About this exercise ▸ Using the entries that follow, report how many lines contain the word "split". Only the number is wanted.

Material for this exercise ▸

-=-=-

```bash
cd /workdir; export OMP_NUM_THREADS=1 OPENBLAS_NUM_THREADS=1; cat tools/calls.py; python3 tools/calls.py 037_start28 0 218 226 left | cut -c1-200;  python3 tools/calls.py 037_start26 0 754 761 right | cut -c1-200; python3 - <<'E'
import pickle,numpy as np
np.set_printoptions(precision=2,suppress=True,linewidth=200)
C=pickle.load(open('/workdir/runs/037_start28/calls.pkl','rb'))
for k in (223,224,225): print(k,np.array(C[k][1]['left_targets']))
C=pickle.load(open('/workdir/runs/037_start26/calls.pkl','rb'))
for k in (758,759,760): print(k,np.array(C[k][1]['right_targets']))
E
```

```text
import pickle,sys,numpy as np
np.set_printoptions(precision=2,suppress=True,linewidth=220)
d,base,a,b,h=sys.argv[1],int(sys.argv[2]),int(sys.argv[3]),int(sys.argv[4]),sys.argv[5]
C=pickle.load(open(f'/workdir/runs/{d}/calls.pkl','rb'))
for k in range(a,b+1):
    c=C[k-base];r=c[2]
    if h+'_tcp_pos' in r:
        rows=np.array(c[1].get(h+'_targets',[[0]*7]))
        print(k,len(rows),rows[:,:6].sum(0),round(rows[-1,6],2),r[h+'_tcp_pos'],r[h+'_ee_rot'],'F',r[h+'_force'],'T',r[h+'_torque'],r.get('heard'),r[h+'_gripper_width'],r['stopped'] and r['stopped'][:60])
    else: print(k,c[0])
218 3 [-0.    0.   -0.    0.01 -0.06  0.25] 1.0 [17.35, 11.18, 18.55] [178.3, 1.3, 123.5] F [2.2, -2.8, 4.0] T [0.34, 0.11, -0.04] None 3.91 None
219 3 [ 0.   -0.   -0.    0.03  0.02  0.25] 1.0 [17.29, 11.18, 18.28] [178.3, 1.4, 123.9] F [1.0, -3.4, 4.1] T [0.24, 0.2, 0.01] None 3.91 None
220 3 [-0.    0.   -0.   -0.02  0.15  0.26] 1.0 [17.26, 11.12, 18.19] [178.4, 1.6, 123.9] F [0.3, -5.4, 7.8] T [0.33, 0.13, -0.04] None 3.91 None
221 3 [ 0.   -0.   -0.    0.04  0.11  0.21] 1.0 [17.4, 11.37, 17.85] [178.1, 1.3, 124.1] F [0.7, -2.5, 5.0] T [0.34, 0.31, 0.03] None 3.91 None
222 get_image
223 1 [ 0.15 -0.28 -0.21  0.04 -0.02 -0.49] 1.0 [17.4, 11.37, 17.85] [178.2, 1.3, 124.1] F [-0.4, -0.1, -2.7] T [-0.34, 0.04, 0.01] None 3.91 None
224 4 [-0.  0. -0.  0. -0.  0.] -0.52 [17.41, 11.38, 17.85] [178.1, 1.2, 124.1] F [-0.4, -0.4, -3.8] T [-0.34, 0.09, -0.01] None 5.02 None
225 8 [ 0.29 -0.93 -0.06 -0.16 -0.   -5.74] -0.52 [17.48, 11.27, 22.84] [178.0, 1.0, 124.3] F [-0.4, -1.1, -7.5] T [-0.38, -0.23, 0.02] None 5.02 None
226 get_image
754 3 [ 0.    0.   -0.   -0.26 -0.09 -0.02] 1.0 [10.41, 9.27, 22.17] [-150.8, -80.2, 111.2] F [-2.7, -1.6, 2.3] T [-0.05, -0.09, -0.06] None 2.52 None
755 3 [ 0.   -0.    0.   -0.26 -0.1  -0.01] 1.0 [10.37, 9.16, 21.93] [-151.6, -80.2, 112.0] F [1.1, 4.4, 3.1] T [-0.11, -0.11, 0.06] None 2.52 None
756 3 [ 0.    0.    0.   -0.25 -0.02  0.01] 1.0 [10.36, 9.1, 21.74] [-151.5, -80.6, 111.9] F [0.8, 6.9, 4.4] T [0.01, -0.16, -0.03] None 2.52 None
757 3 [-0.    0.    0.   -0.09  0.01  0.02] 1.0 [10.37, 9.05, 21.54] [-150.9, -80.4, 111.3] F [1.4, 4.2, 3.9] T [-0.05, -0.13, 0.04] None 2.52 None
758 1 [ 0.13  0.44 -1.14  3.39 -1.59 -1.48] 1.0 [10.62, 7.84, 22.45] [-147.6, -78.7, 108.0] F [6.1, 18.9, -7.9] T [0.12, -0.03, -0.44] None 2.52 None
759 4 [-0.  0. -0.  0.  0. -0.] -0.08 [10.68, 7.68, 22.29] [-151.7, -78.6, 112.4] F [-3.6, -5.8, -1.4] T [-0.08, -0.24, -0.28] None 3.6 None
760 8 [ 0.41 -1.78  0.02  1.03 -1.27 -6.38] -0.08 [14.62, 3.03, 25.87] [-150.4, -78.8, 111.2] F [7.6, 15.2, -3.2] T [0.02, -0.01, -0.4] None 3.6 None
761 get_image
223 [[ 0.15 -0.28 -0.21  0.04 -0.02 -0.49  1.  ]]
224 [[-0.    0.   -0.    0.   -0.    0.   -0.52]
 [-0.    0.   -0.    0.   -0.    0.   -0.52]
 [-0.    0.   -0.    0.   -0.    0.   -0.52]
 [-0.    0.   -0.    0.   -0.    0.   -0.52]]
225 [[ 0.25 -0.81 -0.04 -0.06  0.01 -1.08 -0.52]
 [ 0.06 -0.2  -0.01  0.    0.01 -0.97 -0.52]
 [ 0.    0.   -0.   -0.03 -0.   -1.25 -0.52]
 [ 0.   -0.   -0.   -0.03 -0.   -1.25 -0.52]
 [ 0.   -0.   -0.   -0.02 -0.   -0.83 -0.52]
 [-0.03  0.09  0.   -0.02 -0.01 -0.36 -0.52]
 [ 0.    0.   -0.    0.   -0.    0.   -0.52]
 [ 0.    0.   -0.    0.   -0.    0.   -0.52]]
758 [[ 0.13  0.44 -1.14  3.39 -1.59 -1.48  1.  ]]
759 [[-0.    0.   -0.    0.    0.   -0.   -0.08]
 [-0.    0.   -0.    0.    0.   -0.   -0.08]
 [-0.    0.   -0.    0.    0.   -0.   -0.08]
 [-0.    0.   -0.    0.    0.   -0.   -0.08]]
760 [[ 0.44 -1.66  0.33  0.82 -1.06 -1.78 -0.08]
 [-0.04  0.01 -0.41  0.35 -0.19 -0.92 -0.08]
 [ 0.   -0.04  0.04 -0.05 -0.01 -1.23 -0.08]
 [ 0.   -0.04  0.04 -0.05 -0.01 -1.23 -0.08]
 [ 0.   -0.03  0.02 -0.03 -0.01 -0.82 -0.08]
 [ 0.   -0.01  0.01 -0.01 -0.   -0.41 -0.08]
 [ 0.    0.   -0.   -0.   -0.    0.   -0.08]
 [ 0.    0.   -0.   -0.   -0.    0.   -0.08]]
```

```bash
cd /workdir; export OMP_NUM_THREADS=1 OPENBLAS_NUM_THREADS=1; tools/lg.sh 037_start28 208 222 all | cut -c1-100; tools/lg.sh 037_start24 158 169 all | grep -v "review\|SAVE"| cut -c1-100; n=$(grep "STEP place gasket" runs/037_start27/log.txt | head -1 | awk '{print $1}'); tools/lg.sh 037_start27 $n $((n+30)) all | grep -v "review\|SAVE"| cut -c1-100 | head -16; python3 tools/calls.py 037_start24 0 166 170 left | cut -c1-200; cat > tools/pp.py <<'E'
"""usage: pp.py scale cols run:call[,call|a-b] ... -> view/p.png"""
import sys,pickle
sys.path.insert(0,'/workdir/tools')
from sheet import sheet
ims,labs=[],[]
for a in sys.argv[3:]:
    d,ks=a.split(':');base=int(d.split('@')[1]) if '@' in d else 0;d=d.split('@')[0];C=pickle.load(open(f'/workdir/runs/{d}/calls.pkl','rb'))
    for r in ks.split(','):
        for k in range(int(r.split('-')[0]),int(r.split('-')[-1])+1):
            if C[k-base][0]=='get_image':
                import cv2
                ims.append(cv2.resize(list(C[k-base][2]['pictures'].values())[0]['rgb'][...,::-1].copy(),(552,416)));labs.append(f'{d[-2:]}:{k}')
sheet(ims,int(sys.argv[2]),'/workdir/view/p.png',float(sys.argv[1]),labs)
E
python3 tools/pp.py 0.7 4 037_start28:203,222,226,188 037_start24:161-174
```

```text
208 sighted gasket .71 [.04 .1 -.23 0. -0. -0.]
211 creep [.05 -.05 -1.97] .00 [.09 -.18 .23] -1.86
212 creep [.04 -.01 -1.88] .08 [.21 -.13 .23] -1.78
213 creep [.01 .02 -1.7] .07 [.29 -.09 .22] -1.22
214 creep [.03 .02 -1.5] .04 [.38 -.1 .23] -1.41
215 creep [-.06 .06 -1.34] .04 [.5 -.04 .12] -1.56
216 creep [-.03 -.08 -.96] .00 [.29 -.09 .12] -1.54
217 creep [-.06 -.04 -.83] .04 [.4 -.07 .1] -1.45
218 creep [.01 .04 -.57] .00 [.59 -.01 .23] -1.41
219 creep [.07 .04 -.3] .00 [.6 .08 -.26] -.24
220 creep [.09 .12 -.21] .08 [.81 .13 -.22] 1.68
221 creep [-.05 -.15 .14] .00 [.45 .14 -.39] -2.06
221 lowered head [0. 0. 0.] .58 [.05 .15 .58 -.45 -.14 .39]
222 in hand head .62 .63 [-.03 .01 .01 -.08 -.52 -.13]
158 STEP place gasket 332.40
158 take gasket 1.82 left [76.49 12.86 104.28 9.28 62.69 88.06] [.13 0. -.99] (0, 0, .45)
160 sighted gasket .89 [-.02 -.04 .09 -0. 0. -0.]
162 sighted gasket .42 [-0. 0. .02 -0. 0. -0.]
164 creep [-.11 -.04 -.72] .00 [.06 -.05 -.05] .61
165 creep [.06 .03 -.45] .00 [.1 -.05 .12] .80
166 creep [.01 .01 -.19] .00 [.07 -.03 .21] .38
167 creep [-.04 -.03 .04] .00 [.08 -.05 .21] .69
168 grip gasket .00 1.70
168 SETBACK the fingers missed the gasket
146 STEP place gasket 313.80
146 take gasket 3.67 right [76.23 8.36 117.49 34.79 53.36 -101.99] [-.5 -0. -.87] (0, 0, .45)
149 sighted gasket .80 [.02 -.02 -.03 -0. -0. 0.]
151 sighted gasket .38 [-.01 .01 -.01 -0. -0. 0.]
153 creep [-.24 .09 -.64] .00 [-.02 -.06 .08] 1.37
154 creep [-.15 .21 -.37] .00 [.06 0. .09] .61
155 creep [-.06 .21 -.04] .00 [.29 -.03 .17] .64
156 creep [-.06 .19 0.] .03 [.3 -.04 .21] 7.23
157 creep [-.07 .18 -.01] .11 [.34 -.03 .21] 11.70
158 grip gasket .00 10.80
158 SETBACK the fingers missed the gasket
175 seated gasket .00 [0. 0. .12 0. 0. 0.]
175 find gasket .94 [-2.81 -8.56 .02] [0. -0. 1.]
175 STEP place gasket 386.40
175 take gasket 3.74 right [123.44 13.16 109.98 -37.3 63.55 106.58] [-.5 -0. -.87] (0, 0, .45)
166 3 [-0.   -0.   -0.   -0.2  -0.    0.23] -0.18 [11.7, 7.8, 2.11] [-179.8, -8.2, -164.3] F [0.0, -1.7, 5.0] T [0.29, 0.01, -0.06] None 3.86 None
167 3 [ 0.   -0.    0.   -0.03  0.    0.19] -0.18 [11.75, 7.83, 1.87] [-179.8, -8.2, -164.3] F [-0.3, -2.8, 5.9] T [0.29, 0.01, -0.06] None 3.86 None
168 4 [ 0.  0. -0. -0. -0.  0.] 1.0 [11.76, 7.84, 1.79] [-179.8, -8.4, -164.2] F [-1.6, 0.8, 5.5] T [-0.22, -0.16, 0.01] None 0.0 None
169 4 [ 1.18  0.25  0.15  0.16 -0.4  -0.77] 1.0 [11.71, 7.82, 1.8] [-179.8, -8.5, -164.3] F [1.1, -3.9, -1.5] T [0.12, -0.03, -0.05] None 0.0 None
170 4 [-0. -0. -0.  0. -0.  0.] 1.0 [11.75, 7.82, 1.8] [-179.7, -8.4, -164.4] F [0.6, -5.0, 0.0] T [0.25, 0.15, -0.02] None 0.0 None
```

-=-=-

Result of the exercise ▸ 3